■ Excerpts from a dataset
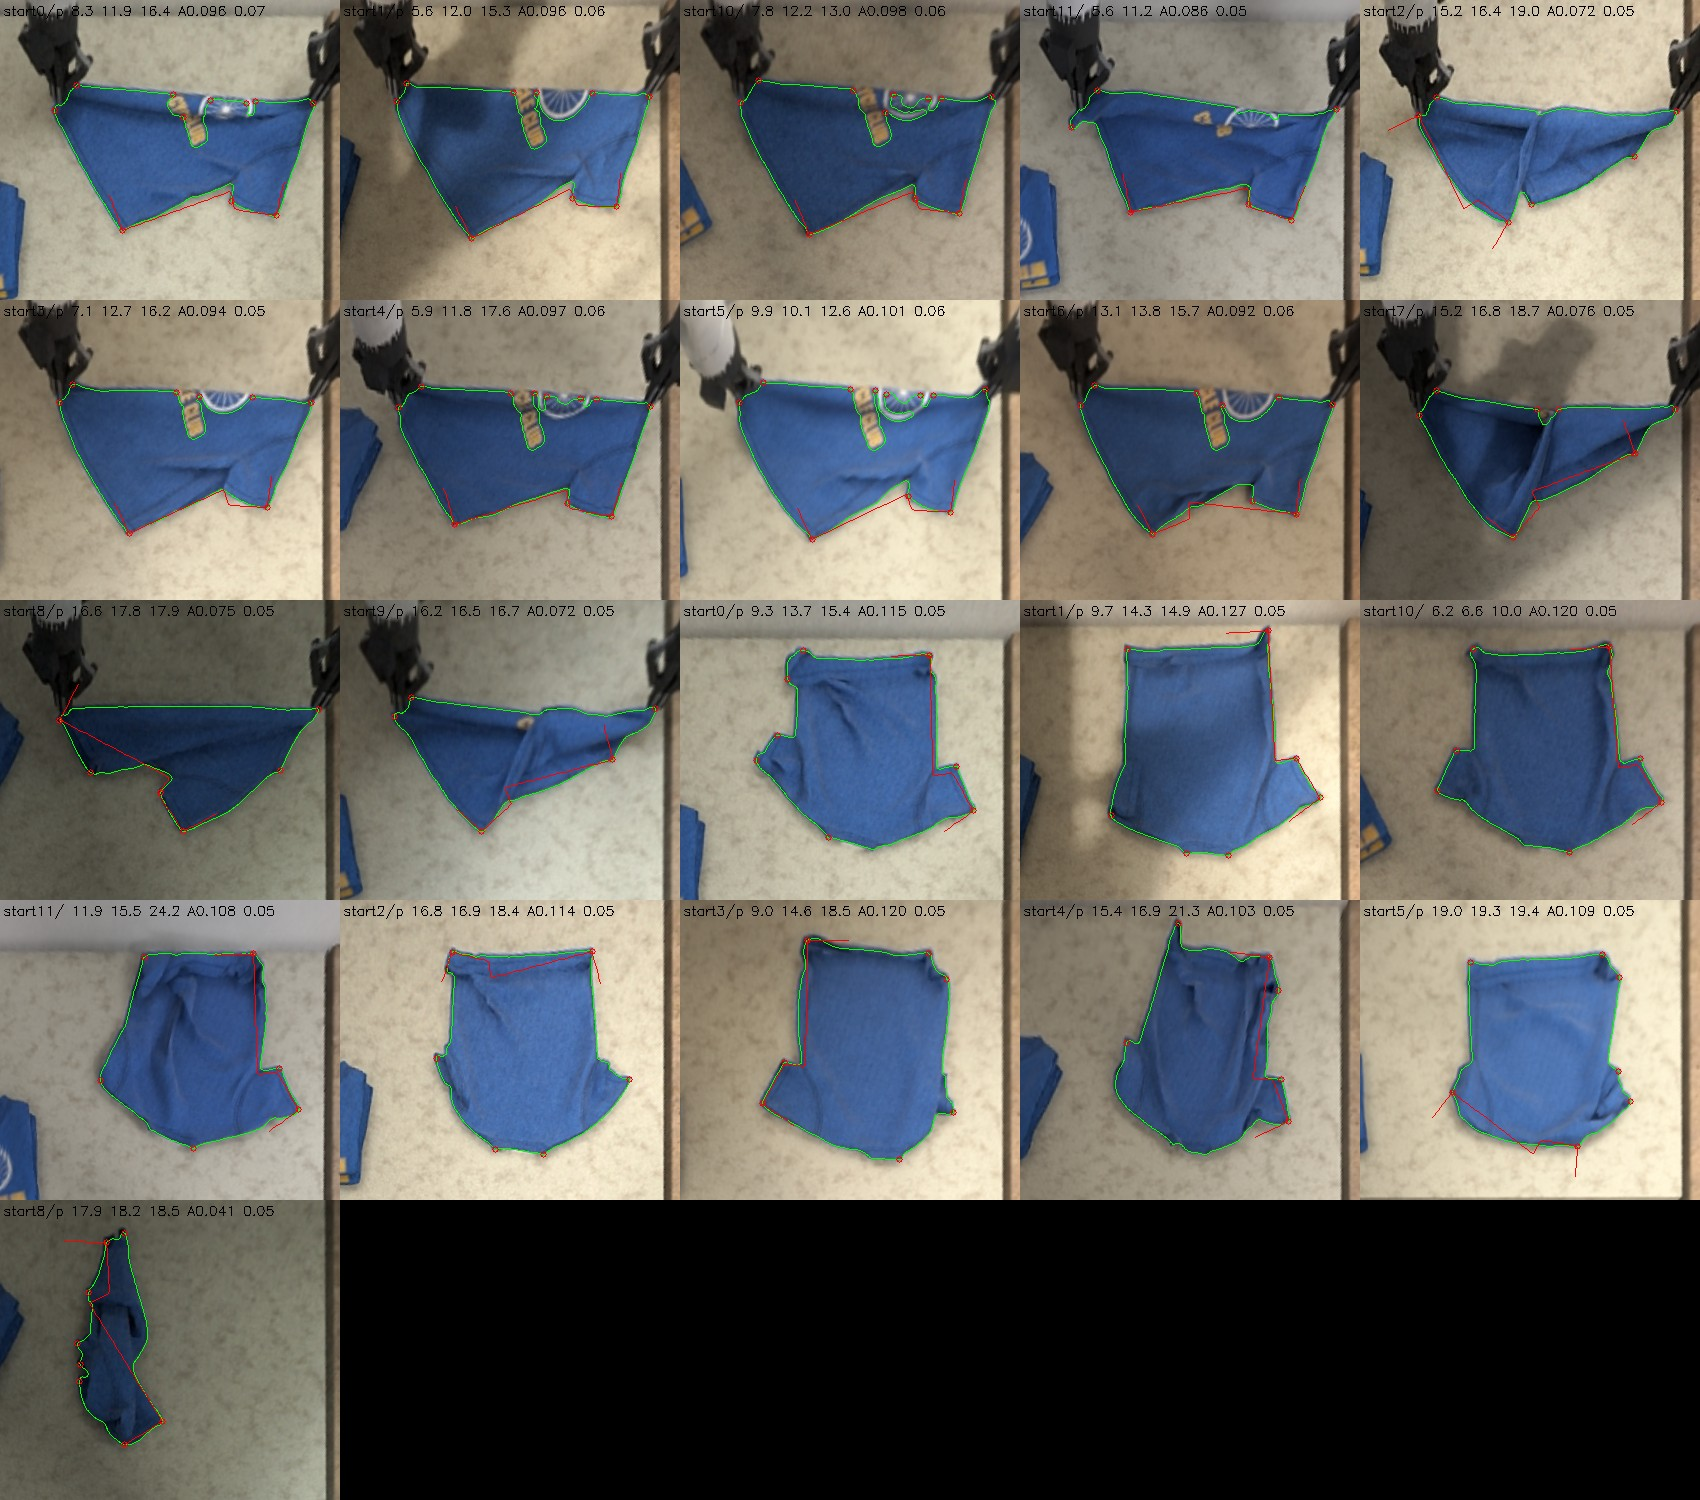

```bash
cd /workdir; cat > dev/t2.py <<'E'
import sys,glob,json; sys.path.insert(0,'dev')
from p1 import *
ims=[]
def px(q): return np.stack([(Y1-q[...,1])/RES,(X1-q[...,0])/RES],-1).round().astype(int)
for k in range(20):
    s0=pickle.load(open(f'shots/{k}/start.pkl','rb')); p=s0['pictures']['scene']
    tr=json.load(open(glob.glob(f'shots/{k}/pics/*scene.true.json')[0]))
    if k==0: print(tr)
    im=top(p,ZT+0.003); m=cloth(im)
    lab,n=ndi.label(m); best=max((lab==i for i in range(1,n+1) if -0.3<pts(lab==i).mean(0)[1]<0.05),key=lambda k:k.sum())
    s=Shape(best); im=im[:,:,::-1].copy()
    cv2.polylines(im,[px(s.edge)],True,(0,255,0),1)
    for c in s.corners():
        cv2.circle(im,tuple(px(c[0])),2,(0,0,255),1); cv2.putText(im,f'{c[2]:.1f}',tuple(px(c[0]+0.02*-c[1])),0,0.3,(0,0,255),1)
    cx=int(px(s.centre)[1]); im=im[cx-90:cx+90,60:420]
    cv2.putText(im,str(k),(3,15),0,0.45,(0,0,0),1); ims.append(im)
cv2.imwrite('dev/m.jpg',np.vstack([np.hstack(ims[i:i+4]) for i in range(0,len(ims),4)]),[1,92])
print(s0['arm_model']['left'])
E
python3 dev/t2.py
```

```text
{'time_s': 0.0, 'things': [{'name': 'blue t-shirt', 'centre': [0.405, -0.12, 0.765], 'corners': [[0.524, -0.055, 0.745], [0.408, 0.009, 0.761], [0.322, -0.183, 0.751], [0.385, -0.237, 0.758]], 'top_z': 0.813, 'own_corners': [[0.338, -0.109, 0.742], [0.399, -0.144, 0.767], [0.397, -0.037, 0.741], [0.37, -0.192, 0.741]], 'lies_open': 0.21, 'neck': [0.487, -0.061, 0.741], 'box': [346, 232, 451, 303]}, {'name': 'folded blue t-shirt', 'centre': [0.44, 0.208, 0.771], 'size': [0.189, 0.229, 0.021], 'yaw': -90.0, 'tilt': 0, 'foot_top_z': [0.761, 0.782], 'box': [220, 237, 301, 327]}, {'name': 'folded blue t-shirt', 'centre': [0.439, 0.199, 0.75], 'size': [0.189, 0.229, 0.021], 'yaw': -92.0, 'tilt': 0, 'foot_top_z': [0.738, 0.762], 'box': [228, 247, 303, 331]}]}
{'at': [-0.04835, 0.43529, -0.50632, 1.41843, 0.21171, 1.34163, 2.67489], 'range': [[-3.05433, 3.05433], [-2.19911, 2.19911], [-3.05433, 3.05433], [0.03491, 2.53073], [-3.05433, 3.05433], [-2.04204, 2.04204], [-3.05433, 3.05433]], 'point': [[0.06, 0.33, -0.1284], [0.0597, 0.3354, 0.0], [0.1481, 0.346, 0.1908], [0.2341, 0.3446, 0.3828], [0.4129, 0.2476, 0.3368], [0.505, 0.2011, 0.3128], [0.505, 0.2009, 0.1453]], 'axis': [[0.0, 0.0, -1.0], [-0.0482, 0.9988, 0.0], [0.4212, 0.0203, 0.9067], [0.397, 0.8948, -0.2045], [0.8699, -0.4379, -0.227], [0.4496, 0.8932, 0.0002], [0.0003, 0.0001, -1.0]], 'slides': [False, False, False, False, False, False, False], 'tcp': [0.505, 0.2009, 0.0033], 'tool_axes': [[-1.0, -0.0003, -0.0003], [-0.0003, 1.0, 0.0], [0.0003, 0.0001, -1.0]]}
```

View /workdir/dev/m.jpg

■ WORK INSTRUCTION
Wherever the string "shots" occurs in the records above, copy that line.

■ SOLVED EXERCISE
    s0=pickle.load(open(f'shots/{k}/start.pkl','rb')); p=s0['pictures']['scene']
    tr=json.load(open(glob.glob(f'shots/{k}/pics/*scene.true.json')[0]))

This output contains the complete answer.